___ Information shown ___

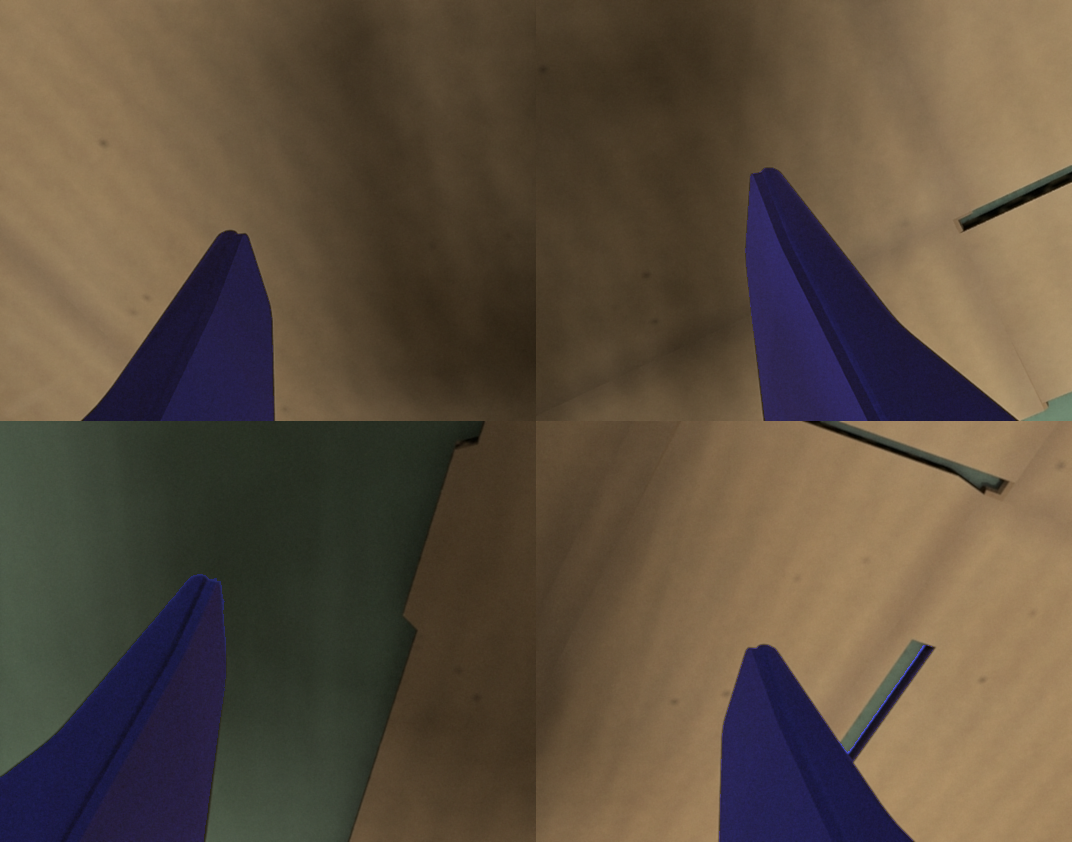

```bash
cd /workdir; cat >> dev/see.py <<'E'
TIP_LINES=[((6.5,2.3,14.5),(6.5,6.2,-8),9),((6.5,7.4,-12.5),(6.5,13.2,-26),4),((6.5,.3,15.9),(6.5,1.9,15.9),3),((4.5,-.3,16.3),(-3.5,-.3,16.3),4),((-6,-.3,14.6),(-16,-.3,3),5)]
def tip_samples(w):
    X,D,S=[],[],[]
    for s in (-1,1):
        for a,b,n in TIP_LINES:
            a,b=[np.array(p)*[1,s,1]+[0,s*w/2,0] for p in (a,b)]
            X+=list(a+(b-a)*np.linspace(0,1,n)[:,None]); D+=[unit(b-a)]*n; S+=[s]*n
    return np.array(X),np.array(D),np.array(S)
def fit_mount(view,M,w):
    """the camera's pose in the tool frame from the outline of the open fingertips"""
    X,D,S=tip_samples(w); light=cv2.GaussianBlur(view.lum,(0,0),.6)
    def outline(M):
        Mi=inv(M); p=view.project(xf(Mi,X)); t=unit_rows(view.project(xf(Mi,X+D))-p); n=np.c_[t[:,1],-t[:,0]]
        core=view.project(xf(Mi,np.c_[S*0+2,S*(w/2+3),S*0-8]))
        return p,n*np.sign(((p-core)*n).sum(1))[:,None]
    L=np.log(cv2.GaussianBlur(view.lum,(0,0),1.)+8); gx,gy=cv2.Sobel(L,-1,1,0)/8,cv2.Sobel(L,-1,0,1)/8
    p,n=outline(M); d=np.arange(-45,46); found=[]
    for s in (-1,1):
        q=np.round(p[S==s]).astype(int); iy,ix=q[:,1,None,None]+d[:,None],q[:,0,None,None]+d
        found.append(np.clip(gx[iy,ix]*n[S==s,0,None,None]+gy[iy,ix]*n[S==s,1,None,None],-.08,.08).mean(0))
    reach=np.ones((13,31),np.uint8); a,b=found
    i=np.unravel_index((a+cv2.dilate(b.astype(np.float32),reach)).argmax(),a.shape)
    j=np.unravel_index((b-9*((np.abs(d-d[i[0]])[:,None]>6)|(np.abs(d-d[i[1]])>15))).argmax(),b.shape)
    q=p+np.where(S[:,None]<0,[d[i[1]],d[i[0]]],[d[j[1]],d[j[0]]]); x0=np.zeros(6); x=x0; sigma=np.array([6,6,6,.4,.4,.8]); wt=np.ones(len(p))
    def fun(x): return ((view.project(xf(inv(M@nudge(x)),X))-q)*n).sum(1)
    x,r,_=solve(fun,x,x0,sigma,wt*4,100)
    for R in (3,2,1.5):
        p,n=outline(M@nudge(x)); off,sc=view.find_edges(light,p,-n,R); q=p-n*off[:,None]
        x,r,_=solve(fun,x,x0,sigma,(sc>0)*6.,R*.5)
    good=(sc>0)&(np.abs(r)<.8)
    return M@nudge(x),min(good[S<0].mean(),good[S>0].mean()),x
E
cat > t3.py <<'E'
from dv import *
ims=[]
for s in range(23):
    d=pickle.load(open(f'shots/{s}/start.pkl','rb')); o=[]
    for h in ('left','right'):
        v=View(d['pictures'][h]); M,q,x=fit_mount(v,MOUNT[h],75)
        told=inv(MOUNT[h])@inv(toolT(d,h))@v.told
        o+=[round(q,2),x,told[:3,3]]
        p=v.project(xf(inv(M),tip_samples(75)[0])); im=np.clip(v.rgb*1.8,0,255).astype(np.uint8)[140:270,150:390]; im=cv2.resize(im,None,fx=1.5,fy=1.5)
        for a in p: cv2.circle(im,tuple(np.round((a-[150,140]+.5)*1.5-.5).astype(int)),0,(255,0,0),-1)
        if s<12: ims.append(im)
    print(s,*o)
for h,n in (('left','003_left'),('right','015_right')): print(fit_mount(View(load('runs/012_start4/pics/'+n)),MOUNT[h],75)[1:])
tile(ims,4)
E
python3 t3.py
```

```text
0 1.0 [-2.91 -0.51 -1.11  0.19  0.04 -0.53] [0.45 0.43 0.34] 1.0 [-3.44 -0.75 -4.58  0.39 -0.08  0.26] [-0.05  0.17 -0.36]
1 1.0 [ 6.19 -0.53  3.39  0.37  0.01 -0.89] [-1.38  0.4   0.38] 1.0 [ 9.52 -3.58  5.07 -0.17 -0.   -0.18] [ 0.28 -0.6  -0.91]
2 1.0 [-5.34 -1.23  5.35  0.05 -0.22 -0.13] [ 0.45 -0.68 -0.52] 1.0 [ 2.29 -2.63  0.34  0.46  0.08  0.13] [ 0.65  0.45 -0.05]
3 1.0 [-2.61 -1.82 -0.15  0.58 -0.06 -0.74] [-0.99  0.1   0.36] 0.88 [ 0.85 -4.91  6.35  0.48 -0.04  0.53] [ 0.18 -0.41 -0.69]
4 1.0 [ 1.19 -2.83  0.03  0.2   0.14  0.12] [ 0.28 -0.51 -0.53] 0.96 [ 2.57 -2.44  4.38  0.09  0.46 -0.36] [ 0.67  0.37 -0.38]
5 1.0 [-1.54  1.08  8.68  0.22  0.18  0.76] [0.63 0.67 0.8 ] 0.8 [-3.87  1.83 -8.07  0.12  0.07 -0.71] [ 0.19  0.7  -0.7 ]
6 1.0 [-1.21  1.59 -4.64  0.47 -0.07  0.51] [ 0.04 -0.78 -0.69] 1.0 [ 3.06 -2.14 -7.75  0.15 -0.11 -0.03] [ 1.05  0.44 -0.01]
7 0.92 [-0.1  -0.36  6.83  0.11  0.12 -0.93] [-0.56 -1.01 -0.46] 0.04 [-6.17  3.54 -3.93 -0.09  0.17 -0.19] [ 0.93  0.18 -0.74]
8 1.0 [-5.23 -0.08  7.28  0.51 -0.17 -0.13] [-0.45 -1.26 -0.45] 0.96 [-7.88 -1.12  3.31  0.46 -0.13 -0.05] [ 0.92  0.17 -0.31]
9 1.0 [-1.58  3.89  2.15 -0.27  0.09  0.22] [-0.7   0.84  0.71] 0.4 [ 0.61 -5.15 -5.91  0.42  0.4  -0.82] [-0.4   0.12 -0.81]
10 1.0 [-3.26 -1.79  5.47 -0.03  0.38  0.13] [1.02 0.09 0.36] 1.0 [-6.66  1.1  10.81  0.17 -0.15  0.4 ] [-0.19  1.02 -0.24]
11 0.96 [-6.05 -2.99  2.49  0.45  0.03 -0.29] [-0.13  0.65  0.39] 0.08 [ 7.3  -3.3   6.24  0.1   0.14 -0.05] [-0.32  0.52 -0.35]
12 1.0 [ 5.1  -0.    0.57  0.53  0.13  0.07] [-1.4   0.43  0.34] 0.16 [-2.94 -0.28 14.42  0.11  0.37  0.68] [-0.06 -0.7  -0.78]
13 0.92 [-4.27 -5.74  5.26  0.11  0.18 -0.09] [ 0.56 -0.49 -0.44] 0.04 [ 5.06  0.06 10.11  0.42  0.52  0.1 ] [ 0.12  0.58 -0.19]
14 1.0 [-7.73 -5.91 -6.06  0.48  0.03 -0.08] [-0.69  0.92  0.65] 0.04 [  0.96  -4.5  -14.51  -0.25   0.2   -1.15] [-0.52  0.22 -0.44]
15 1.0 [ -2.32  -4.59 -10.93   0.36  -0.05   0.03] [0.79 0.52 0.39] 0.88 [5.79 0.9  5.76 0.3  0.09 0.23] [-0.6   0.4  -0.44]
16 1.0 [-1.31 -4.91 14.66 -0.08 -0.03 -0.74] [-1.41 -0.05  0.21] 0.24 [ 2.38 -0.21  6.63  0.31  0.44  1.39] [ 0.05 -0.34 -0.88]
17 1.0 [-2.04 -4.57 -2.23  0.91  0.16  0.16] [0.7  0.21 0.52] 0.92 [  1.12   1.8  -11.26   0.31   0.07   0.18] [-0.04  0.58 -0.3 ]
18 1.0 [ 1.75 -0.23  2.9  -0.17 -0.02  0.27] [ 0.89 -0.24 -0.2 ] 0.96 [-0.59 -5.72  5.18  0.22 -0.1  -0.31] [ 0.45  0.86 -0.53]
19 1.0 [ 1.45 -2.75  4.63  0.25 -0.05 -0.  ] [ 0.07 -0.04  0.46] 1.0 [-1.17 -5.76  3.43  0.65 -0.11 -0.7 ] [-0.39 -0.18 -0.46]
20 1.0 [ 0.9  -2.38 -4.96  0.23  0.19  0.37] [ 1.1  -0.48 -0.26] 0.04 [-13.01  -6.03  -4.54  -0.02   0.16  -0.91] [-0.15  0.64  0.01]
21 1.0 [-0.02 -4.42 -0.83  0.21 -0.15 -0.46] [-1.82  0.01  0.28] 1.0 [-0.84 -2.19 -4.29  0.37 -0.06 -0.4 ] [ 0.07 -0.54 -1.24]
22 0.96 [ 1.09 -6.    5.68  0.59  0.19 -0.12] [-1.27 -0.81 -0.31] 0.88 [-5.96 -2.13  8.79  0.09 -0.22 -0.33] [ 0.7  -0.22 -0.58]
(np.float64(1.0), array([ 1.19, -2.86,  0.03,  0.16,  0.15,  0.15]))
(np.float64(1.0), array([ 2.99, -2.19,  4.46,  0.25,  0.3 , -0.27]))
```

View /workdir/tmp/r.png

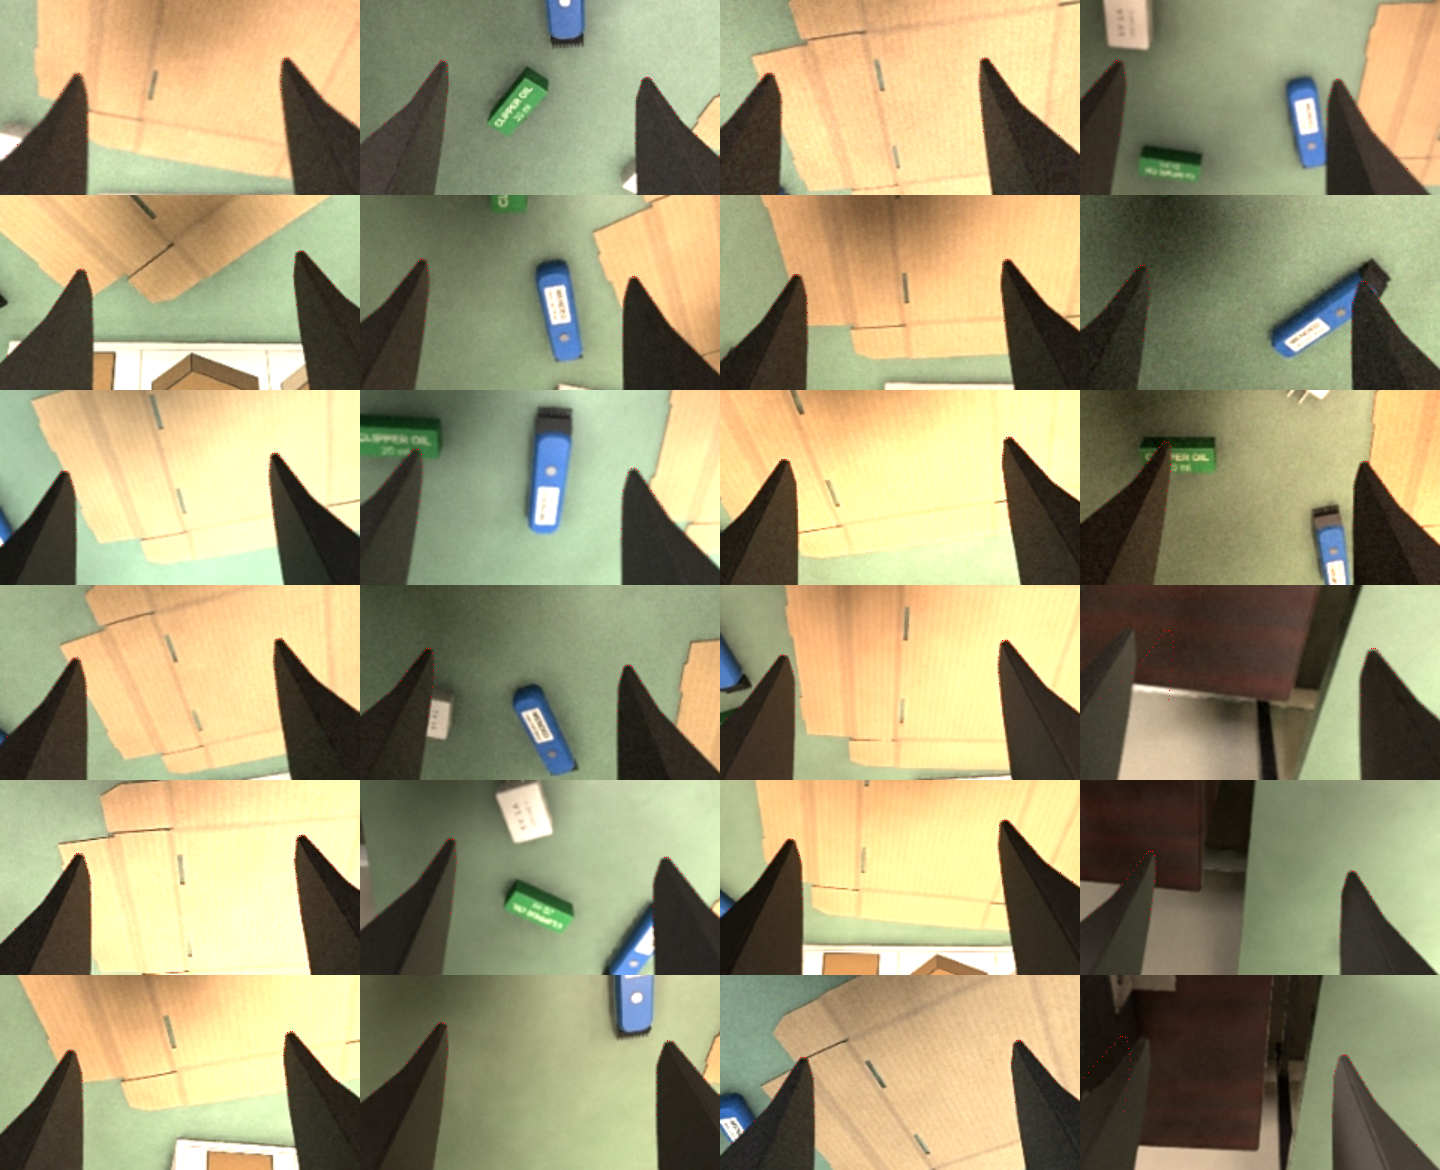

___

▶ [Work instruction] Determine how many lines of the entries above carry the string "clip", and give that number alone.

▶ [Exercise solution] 2